What It Means for You It is OK to not be OK
David was a warrior who killed thousands. He was a king with armies and resources. He was a poet of singular genius. He was, by God's own description, a man after God's own heart. And he was also a man who could not get out of bed under the weight of despair, who prayed until his throat dried out and heard nothing back, who complained to God with a directness that makes polite religious people uncomfortable.
If David — with all of that — could be genuinely, deeply, psychologically undone by the weight of life, then you do not need to apologize for being undone by yours. The Psalms exist, in part, to give you permission. They give you language for feelings you may not have words for. If you have ever felt like Psalm 42 — soul cast down, unable to stop crying, surrounded by people asking where God is — David has already prayed those words for you. You are not the first. You are not alone.
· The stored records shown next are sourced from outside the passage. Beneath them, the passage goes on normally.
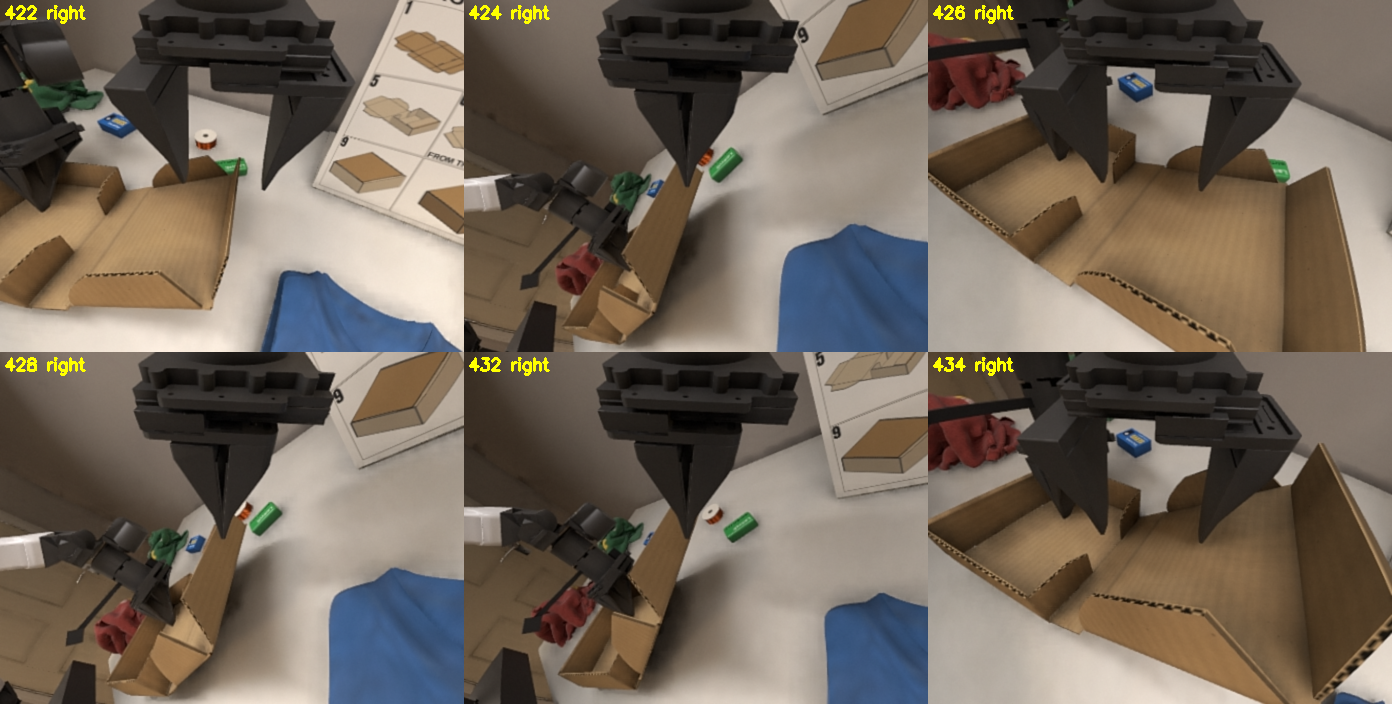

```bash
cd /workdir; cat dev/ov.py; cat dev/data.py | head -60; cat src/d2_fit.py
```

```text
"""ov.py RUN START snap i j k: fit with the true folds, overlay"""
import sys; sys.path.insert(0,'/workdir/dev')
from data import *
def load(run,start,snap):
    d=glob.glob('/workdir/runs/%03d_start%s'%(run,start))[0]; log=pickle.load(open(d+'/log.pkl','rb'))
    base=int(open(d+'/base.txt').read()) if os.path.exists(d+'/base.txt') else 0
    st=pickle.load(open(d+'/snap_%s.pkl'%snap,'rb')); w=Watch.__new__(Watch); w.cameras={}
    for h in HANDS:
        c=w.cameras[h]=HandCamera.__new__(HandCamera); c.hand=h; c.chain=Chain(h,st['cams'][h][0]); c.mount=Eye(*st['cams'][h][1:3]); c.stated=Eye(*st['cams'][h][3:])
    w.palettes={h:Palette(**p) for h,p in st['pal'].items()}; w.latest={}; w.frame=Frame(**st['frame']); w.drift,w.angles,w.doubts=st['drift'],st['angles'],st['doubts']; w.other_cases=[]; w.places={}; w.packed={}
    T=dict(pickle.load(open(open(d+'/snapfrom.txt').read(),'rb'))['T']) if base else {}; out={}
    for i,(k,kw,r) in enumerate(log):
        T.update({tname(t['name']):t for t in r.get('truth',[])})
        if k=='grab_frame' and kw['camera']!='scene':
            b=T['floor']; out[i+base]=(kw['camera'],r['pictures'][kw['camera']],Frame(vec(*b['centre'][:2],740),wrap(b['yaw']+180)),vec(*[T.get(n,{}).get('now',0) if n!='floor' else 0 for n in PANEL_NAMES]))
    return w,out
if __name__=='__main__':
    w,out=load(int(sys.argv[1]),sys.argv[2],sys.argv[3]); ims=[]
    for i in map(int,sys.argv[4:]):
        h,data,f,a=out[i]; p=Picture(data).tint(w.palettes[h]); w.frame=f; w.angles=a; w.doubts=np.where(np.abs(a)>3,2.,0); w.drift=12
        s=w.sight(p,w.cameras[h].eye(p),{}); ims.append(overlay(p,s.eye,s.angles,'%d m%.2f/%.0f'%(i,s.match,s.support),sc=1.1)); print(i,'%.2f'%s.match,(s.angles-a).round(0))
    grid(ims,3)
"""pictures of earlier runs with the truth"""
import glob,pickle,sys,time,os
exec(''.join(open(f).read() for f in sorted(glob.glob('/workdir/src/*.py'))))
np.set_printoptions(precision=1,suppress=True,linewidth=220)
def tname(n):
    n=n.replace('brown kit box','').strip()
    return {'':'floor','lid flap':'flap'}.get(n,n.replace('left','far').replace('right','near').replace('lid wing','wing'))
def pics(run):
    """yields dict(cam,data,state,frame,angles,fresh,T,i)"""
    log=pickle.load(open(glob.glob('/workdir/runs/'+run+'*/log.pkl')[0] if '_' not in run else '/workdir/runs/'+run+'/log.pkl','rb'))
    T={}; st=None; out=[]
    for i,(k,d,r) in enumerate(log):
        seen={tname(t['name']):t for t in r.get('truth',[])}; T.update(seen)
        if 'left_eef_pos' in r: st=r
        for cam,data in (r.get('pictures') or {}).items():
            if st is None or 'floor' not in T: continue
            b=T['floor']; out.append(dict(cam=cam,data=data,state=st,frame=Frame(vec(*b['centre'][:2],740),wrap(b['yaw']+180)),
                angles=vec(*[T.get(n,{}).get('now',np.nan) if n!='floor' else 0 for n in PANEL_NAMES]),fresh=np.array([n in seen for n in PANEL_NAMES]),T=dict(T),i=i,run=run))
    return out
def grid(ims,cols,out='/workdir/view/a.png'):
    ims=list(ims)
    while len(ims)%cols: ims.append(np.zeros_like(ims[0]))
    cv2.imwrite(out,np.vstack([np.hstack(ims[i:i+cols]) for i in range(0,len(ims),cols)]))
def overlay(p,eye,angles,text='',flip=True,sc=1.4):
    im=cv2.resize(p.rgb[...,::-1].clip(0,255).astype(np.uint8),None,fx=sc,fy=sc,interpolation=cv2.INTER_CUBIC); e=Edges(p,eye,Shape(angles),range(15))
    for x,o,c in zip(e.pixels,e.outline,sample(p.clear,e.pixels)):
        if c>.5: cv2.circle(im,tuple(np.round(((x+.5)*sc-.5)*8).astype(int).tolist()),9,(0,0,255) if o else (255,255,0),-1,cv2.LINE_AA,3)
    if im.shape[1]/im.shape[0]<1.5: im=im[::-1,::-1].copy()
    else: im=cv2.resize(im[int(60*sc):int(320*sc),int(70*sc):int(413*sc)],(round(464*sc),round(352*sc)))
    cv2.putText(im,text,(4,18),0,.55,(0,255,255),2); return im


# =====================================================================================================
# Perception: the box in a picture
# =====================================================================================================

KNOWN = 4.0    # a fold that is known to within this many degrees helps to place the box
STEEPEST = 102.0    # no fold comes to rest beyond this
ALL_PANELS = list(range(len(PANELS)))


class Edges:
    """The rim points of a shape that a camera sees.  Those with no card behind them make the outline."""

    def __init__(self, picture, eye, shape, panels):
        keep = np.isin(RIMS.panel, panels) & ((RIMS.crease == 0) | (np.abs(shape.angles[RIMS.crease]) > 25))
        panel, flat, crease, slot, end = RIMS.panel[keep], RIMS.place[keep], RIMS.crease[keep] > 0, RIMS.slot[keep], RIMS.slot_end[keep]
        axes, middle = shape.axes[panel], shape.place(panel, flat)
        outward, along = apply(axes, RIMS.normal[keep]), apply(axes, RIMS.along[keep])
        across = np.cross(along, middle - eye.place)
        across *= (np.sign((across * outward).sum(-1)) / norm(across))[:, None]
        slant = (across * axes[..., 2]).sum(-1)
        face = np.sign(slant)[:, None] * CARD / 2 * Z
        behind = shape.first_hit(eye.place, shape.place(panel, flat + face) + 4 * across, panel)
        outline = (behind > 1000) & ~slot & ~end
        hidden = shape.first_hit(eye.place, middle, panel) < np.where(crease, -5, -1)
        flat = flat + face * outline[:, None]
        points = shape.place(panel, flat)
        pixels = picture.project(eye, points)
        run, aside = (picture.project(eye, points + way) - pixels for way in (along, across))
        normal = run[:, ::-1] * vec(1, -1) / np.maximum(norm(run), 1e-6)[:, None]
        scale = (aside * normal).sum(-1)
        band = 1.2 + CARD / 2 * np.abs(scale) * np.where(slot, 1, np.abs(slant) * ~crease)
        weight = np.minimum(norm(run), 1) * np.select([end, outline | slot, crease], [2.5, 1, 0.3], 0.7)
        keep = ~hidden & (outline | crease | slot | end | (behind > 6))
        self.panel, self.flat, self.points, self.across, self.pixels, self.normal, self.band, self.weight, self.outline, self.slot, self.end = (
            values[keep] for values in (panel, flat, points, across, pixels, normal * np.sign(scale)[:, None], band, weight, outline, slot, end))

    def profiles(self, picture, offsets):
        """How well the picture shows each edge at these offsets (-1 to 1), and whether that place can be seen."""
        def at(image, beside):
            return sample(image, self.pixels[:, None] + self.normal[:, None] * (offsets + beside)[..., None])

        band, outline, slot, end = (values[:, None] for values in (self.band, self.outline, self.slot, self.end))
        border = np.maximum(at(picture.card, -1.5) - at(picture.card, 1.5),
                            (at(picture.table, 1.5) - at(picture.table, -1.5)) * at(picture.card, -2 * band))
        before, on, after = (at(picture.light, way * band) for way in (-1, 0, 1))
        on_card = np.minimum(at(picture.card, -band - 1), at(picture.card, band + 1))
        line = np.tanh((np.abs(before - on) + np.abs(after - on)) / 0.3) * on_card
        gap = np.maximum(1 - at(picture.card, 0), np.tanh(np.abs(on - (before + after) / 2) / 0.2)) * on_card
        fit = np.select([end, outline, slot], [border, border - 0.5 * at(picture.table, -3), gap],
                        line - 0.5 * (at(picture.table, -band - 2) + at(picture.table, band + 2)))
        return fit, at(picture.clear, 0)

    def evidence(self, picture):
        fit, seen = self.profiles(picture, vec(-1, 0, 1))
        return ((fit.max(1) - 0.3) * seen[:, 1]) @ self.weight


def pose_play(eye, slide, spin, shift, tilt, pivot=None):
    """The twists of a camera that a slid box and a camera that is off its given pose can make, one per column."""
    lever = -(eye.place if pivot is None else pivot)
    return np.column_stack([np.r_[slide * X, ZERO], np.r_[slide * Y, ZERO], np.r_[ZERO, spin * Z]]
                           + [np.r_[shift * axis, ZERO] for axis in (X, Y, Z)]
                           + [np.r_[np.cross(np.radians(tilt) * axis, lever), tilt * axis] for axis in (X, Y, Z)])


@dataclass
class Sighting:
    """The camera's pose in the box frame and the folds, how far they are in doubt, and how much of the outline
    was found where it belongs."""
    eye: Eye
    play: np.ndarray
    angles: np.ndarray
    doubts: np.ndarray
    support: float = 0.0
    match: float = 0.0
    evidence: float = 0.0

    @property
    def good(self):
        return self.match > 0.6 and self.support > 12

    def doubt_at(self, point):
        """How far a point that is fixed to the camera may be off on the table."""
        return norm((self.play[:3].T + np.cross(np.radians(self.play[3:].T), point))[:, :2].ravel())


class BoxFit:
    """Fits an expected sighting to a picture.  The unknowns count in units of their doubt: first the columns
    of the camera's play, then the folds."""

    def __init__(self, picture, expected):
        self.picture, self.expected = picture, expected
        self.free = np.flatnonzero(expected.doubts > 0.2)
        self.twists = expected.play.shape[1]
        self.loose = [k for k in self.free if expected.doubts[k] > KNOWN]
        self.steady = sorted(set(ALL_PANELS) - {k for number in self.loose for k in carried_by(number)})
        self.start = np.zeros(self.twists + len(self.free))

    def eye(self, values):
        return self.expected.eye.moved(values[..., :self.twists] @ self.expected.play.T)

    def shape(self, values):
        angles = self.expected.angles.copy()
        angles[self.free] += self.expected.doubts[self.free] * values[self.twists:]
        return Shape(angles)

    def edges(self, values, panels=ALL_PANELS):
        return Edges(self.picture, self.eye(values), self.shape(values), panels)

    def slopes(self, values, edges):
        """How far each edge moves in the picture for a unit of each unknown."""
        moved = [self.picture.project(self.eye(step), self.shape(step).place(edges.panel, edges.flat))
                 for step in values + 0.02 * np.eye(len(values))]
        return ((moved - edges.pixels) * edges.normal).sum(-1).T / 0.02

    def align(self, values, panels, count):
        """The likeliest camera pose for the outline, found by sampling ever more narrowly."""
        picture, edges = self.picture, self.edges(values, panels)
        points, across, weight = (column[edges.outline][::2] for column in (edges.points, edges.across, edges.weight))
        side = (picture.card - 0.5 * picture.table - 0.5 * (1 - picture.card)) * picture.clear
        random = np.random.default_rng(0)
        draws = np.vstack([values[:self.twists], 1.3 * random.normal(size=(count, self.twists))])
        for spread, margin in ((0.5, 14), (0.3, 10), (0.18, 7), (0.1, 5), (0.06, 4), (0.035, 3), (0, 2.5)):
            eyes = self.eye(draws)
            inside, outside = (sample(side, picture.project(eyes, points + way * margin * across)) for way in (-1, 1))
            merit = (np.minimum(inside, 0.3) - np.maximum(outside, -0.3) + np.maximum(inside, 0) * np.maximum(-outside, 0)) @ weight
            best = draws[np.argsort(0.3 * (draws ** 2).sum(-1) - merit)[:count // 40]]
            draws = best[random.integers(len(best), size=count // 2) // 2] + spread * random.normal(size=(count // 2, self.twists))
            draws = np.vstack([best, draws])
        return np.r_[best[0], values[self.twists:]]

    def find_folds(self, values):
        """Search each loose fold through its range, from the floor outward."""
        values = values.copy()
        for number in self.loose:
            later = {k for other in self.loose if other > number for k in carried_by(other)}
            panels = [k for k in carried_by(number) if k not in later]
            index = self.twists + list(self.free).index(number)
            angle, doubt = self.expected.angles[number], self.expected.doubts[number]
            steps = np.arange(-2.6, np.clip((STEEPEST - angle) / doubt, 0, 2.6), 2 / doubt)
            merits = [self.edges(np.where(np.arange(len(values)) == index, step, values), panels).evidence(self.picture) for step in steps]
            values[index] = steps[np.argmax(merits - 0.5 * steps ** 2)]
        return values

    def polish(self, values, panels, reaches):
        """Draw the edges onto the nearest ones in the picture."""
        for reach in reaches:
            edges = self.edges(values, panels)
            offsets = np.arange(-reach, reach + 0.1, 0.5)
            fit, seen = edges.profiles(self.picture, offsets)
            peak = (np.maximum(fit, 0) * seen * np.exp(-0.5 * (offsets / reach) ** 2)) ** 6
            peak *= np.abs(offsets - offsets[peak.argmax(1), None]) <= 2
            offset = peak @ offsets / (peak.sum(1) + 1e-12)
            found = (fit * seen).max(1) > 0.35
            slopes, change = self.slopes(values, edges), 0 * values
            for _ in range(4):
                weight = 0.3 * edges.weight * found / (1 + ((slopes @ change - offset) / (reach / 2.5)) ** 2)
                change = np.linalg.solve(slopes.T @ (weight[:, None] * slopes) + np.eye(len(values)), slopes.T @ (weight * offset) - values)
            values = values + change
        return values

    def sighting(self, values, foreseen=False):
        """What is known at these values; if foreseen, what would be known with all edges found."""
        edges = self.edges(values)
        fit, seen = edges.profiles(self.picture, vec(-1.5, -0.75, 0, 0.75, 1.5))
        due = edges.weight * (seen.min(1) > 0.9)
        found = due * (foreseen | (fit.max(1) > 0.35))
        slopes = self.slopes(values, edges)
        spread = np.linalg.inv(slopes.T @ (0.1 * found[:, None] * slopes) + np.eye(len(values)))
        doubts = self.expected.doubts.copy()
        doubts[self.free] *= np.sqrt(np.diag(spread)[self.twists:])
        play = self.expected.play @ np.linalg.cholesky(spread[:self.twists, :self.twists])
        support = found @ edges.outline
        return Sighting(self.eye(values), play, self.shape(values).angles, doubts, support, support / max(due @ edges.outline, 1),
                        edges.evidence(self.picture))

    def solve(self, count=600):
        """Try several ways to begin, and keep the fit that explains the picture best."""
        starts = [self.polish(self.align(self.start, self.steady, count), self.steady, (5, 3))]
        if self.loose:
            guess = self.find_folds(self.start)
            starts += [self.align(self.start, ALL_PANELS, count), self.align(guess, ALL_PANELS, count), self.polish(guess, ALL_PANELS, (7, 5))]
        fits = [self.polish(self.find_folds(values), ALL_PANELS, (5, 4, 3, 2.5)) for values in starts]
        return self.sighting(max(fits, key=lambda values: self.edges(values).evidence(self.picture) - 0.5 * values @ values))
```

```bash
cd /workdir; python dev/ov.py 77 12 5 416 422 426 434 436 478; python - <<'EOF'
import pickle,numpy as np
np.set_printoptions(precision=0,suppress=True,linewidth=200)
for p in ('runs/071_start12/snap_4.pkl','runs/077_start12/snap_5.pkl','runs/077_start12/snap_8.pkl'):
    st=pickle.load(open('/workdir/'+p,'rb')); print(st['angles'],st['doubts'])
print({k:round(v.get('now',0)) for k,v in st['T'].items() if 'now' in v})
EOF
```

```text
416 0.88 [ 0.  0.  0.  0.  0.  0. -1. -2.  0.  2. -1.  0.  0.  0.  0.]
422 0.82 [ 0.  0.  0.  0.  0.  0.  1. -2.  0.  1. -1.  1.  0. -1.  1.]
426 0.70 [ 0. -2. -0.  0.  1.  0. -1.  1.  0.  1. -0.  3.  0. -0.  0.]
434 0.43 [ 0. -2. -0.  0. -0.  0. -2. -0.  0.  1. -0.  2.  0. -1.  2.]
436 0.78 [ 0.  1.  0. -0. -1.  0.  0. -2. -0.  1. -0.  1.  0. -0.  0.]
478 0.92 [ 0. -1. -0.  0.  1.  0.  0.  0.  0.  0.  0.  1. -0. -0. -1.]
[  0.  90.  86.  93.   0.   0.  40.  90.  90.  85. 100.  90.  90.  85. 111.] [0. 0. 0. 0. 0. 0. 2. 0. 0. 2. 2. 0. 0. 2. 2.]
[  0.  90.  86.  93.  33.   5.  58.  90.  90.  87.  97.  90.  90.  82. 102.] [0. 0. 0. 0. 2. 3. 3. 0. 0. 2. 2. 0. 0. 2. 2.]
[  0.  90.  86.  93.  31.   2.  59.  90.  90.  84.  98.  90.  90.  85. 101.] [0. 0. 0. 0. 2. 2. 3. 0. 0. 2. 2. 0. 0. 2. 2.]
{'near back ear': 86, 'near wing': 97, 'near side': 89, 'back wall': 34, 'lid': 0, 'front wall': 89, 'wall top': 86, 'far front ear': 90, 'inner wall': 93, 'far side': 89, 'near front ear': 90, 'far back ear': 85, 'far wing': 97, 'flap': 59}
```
David's strategy for surviving his depression was not exclusively spiritual. He had community: the mighty men who stayed loyal to him in the wilderness, the prophet Nathan who confronted him honestly, his friend Jonathan whose love was described as "wonderful, passing the love of women" (2 Samuel 1:26). Isolation made his darkness worse. Connection — with God and with people — was part of what brought him through.
If you are in a season of genuine depression, the Psalms are for you. So is professional help. Scripture and therapy are not in competition. David had advisors, counselors, and prophets speaking into his life. You are allowed to have yours. Bringing your honest pain to God in prayer and bringing your honest pain to a trusted counselor are both acts of faith, not signs of spiritual weakness.